In the latter case, the Magistrate may either order investigation by the police under Section 156(3) of the Code or himself hold an inquiry under Section 202 before taking cognizance of the offence under Section 190(1)(a) or (c), as the case may be, read with Section 204 of the Code. Once the Magistrate takes cognizance of the offence he may proceed to try the offender (except where the case is transferred under Section 191 for commit him for trial under Section 209 of the Code if the offence is triable exclusively by a Court of Session. As pointed out earlier cognizance is taken of the offence and not the offender. This Court in Raghubans Dubey v. State of Bihar, (1967) 2 SCR 423 : AIR 1967 SC 1167 , stated that once cognizance of an offence is taken it becomes the Court's duty to find out who the offenders really are' and if the Court finds 'that apart from the persons sent up by the police some other persons are involved, it is his duty to proceed against those persons' by summoning them because' the summoning of the additional accused is part of the proceeding initiated by his taking cognizance of an offence'. Even after the present Code came into force, the legal position has not undergone a change; on the contrary the ratio of Dubey's cast, was affirmed in Hareram Satpathy v. Tikaram Agarwala, (1979) 1 SCR 349 : AIR 1978 SC 1568 . Thus far there is no difficulty. "16. We have already indicated earlier from the ratio of this Court's decisions in the cases of Raghubans Dubey, ( AIR 1967 SC 1167 ) and Hareram, ( AIR 1978 SC 1568 ), that once the Court takes cognizance of the offence (not the offencer) it becomes the Court's duty to find out the real offenders and if it comes to the conclusion that be- sides the persons put up for trial by the police some others are also involved in the commission of the crime, it is the Court's duty to summon them to stand trial along with those already names, since summoning them would only be a part of the process of taking cognizance.

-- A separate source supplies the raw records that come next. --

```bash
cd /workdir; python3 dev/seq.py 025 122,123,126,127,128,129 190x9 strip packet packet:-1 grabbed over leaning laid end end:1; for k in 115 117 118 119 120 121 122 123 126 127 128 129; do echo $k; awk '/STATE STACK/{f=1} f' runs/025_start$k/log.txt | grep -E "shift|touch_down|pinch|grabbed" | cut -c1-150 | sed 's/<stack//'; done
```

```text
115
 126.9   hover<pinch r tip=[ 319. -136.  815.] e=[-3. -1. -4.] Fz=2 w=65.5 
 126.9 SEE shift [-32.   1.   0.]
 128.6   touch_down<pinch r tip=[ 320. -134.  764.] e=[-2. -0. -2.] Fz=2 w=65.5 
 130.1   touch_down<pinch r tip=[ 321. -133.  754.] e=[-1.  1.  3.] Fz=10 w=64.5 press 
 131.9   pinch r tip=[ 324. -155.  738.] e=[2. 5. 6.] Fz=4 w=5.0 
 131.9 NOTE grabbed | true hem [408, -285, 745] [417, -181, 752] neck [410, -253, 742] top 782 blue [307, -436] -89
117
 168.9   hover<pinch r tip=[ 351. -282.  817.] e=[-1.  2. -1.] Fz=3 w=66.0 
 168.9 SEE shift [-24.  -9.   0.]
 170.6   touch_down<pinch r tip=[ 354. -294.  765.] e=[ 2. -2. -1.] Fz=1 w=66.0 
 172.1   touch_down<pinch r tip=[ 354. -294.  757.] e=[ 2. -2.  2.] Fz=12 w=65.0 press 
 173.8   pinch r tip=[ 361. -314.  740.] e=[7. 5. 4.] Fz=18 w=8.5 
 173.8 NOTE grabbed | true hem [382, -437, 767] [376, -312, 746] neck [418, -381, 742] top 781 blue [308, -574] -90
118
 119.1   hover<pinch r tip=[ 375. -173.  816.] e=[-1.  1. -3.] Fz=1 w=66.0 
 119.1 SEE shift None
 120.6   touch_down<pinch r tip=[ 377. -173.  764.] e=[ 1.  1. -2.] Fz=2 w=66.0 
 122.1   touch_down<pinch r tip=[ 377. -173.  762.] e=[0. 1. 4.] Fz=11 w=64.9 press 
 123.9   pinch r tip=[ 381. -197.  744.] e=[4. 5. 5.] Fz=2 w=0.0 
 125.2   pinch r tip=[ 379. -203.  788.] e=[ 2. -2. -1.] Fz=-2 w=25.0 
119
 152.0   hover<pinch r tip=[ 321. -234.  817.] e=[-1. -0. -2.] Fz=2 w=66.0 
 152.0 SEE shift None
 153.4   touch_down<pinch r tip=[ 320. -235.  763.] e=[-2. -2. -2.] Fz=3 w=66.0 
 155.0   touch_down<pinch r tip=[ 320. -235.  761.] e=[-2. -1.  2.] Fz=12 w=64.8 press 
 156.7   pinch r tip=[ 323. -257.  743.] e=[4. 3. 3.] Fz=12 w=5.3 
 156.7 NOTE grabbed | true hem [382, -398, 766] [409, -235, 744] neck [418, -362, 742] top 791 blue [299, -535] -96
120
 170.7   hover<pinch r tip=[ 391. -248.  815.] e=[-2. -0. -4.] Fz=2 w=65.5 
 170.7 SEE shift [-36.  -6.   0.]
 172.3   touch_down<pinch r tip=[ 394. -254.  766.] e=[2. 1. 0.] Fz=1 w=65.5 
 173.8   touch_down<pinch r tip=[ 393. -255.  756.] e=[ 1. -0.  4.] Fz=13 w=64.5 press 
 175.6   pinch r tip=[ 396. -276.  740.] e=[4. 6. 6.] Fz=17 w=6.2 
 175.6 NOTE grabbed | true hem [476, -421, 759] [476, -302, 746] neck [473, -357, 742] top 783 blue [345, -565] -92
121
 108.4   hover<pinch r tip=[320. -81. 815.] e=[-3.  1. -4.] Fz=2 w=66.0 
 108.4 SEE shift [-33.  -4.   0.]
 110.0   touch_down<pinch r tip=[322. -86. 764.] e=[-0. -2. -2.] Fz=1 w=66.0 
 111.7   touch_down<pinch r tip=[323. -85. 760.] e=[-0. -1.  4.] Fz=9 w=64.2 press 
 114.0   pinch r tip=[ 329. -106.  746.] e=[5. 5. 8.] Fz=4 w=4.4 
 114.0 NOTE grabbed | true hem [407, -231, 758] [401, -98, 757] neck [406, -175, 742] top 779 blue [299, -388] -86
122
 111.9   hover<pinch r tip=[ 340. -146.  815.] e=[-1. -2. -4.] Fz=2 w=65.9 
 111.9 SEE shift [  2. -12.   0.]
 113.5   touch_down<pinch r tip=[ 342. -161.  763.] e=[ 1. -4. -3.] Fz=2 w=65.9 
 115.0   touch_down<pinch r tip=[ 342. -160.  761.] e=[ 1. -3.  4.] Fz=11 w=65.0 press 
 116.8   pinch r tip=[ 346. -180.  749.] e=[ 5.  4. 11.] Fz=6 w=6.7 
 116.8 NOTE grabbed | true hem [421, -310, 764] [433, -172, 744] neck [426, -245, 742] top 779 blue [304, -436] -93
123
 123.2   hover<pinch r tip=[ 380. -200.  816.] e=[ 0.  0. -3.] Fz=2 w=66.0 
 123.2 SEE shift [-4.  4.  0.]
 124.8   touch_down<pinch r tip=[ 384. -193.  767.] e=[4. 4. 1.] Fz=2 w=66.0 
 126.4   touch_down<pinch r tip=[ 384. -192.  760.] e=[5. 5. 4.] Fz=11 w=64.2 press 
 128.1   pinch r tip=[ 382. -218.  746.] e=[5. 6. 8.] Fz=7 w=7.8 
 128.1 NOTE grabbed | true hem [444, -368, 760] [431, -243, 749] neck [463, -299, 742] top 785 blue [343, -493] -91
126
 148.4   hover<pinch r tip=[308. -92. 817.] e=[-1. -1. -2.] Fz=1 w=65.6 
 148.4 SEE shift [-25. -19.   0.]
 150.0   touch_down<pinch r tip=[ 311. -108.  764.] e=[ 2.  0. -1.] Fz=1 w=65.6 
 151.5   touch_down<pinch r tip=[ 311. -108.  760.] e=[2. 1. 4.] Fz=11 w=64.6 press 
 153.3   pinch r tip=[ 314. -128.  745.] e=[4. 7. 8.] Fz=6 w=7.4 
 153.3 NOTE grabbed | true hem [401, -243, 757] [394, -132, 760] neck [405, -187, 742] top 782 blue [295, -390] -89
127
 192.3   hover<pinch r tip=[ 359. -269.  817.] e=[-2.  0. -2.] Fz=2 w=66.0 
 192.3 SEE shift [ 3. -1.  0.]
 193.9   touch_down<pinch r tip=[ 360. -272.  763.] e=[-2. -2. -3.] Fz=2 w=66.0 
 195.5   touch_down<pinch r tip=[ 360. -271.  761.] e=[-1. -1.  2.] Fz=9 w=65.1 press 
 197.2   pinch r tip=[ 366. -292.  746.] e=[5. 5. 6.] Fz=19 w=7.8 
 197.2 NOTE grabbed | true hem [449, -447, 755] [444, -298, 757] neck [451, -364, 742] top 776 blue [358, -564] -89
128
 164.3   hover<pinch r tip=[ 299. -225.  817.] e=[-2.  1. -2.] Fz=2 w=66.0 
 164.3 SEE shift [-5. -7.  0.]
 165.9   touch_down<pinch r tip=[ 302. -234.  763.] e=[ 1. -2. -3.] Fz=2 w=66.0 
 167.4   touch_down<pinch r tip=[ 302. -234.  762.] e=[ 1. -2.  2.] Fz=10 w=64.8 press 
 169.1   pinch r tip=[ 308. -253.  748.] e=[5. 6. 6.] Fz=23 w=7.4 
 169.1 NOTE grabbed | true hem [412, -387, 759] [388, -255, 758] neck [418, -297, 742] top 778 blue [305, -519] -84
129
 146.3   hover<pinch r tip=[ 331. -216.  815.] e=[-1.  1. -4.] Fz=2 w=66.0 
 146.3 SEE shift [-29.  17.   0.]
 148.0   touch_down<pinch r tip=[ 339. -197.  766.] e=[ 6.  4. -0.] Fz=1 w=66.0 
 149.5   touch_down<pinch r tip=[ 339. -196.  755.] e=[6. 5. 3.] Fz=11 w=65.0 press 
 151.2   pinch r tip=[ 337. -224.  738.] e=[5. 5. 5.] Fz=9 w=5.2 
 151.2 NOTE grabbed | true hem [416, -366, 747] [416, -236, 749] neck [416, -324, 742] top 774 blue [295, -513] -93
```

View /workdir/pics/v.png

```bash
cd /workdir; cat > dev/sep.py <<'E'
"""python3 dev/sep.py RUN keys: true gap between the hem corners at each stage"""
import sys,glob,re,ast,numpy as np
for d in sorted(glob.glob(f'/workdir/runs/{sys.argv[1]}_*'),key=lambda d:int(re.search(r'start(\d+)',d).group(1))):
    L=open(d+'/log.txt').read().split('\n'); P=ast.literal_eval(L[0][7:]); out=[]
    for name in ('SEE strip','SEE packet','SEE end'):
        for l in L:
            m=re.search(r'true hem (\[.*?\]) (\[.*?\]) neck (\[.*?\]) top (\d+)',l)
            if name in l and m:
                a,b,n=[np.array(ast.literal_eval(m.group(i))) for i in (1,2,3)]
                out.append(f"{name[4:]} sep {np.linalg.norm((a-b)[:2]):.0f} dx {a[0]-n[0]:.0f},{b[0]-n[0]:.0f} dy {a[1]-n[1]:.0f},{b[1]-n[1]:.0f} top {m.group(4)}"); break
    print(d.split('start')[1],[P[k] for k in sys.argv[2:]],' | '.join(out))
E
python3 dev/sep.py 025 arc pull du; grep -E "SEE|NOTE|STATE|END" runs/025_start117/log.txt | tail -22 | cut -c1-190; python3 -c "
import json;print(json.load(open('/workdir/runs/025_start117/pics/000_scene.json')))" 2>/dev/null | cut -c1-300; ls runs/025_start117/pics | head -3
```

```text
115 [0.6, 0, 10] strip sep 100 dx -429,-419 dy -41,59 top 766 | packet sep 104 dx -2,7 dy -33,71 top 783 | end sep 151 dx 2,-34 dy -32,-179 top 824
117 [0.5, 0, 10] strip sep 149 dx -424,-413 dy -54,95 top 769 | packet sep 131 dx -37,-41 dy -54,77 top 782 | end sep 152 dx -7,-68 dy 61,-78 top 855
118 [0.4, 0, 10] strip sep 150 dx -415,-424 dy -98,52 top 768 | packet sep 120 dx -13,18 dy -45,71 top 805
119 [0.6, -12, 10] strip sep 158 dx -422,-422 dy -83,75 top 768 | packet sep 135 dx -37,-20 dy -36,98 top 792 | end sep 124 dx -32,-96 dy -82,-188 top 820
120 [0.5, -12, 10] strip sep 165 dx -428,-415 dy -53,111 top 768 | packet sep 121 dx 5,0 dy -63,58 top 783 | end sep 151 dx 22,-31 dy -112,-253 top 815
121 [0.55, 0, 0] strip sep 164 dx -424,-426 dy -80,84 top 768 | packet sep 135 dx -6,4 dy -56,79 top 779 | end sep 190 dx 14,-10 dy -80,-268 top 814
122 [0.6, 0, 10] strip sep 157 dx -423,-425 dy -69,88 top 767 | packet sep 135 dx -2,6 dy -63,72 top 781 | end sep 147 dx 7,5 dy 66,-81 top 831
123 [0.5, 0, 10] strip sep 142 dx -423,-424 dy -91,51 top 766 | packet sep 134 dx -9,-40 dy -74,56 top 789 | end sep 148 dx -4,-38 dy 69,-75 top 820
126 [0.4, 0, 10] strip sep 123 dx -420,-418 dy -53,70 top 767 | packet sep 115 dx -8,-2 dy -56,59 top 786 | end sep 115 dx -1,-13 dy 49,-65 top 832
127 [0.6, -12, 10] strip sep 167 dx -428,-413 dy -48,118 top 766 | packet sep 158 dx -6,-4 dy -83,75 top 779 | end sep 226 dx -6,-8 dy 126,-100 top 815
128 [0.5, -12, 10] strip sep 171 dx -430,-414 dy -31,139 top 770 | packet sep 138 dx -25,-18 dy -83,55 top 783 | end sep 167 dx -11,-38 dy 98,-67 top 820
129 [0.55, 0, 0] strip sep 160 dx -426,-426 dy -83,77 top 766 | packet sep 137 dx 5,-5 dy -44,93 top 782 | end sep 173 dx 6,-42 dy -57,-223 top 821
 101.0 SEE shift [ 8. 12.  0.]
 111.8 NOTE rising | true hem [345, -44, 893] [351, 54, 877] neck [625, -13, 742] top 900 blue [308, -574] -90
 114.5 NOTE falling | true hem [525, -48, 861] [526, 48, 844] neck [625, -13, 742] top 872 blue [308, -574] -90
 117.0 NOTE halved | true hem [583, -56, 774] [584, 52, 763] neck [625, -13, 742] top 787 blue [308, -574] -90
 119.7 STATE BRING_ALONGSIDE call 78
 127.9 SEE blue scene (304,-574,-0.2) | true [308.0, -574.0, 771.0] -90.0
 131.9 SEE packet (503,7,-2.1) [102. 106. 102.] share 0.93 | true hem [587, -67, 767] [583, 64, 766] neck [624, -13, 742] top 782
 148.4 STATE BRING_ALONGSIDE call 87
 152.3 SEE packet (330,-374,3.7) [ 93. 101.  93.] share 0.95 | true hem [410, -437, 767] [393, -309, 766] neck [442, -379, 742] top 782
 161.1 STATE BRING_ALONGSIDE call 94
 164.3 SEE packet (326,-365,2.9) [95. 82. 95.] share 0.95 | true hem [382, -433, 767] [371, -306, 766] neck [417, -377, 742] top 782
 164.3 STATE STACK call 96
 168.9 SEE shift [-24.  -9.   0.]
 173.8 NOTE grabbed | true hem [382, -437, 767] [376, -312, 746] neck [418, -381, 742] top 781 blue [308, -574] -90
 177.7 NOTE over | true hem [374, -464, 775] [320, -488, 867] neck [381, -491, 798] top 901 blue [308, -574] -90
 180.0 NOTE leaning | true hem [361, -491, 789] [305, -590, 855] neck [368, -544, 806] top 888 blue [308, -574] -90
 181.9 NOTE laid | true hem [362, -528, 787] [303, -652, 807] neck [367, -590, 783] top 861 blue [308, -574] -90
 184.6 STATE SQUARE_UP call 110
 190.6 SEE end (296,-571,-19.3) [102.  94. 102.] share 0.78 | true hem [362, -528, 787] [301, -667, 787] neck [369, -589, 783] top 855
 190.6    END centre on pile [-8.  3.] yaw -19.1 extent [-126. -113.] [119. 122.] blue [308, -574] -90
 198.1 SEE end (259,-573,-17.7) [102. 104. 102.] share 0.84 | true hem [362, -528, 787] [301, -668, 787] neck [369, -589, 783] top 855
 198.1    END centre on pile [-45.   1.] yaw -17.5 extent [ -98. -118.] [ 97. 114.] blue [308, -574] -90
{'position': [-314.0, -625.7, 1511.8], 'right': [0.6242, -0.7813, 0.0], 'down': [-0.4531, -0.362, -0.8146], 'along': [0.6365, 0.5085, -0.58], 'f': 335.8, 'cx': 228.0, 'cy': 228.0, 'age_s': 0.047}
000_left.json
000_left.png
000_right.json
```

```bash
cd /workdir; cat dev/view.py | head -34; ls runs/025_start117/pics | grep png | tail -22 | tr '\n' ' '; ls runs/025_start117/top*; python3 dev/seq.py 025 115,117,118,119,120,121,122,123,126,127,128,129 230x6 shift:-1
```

We have also pointed out the difference in the language of Section 193 of the two Codes; under the old Code the Court of Session was precluded from taking cognizance of any offence as a Court of original jurisdiction unless the accused was committed to it whereas under the present Code the embargo is diluted by the replacement of the words the accused by the words the case. Thus, on a Lal n reading of Section 193 as it presently stands once the case is committed to the Court of Session by a Magistrate under the Code, the restriction placed on the power of the Court of Session to take cognizance of an offence as a Court of original jurisdiction gets lifted. On the Magistrate committing the case under Section 209 to the Court of Session the bar of Section 193 is lifted thereby investing the Court of Session complete and unfettered jurisdiction of the Court of original jurisdiction to take cognizance of the offence which would include the summoning of the person or persons whose complicity in the commission of the crime can prima facie be gathered from the material available on record. The Full Bench of the High Court of Patna rightly appreciated the shift in Section 193 of the Code from that under the old Code in the case of Sk. Jutfur Rahman, (1985 Cr. L.J. 1238 at P 1244) (supra) as under: "Therefore, what the law under Section 193 seeks to visualise and provide for now is that the whole of the incident constituting the offence is to be taken cognizance of by the Court of Session on commitment and not that every individual offender must be so committed or that in case it is not so done then the Court of Session would be powerless to proceed against persons regarding whom it may be fully convinced at the very threshold of the trial that they are prima facie guilty of the crime as well. xxx xxx xxx xxx Once the case has been committed, the bar of Section 193 is removed or, to put it in other words, the condition therefore stands satisfied vesting the Court of Session with the fullest jurisdiction to summon any individual accused of the crime." We are in respectful agreement with the distinction brought out between the old Section 193 and the provision as it now stands." 5.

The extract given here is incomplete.